Consider the following (simplified) code:

// node-handler.js
const fs = require('fs');

export const handle = () => { 
  fs.readFileSync(…);
  …
};

// browser-handler.js
export const handle = () => { … };

// index.js
const nodeHandler = require('./node-handler').handle;
const browserHandle = require('./browser-handler').handle;
const isNode = require('./config').isNode;

const handle = isNode ? nodeHandler : browserHandle;

When testing the module on my React + Webpack app, the app crashed:

This happened even though the node-handler file wasn’t executed, this is due to Webpack nature of creating a bundle containing all the code.
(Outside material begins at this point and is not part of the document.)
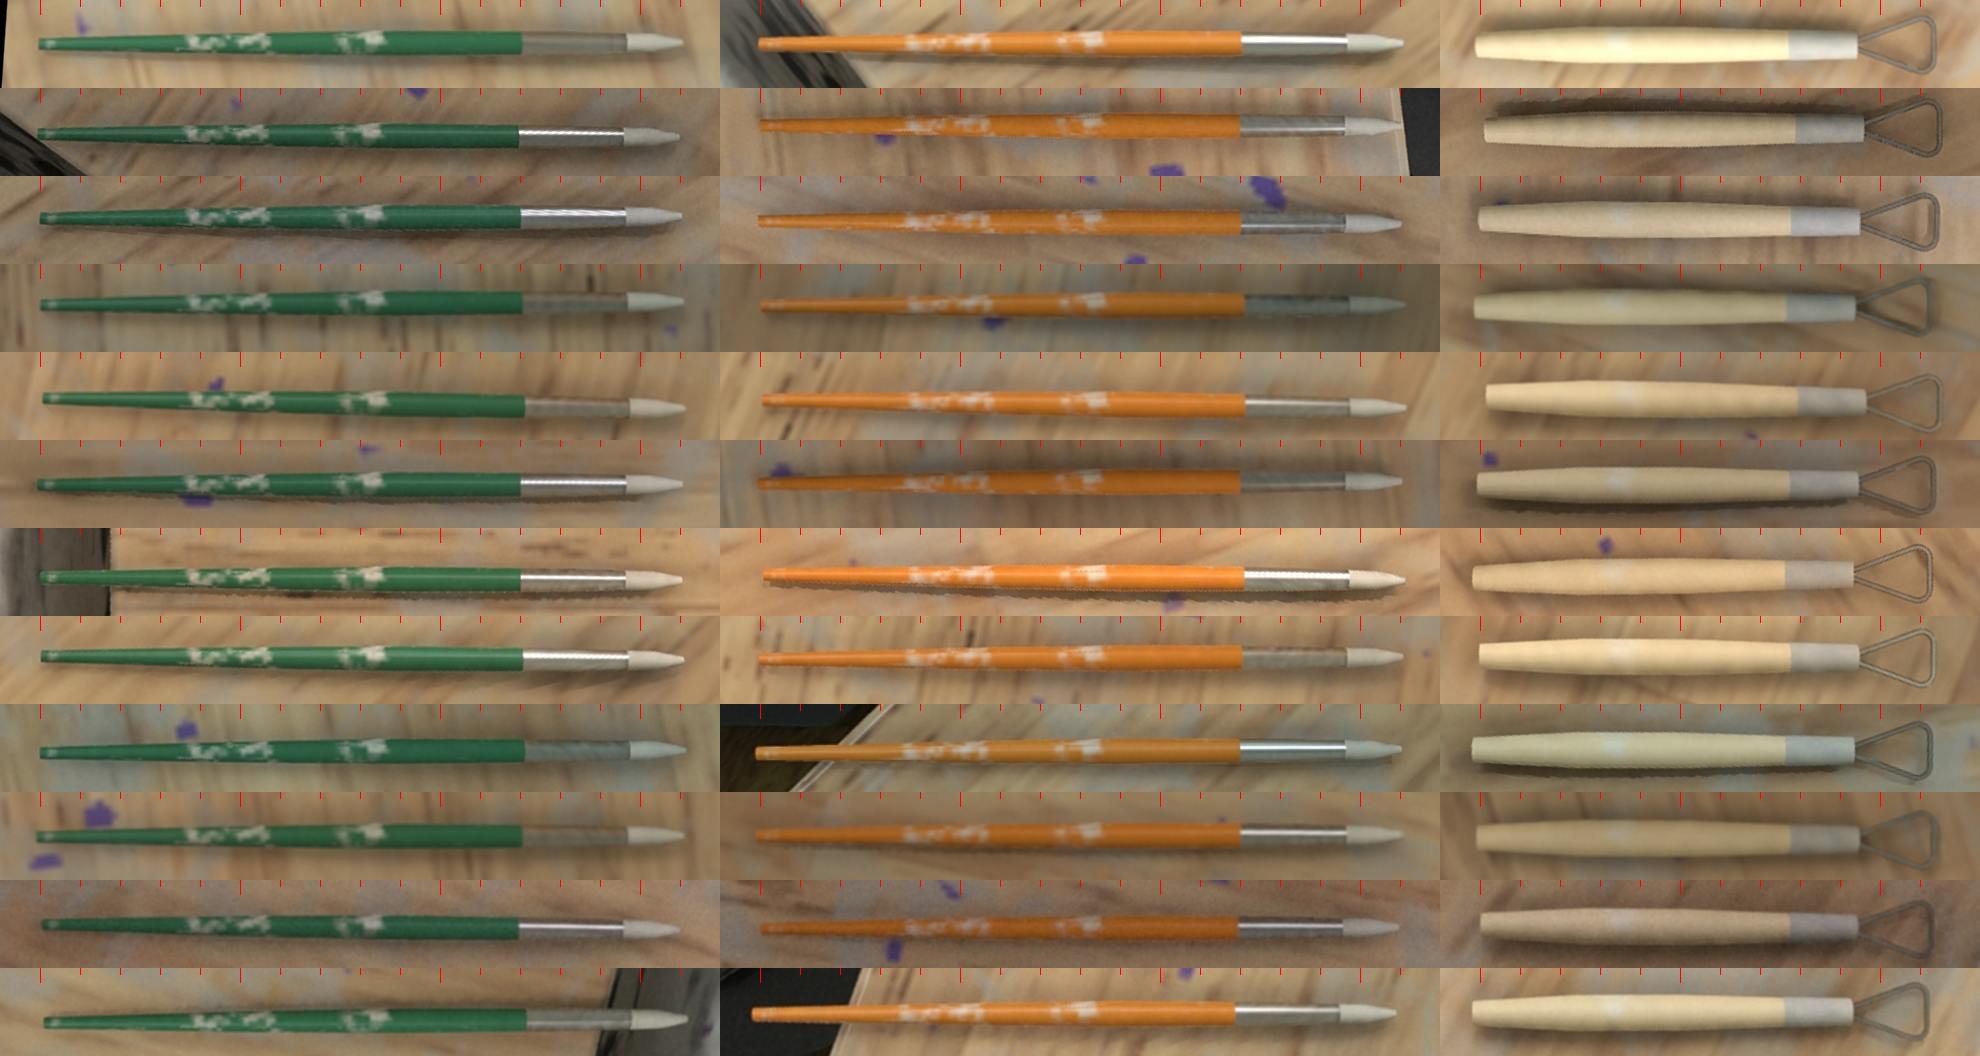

Step 1: Postpone your requires

Instead of requiring fs in the global scope, we can require it only where we actually need it, that way we don’t require it when running in the browser:

// node-handler.js
export const handle = () => { 
  require('fs').readFileSync(…);
  …
};

// browser-handler.js
export const handle = () => { … };

// index.js
const nodeHandler = require('./node-handler').handle;
const browserHandle = require('./browser-handler').handle;
const isNode = require('./config').isNode;

const handle = isNode ? nodeHandler : browserHandle;

Cool! Our React app is not crashing anymore! But we do get an annoying compilation warning right now:

While we can live with a warning ⚠️ , our end-users will probably not like this too much and will end up not installing our package.

Step 2: eval your require

This is not the most elegant solution (to say the least..), but it’s keeping Webpack quiet and your end-users happy. Instead of using require('fs'), we’re gonna use eval('require')('fs'):

// node-handler.js
export const handle = () => { 
  eval('require')('fs').readFileSync(…);
  …
};

// browser-handler.js
export const handle = () => { … };

// index.js
const nodeHandler = require('./node-handler').handle;
const browserHandle = require('./browser-handler').handle;
const isNode = require('./config').isNode;

const handle = isNode ? nodeHandler : browserHandle;

And that’s it! Just two simple steps to make your npm package work on both Node.js and browser.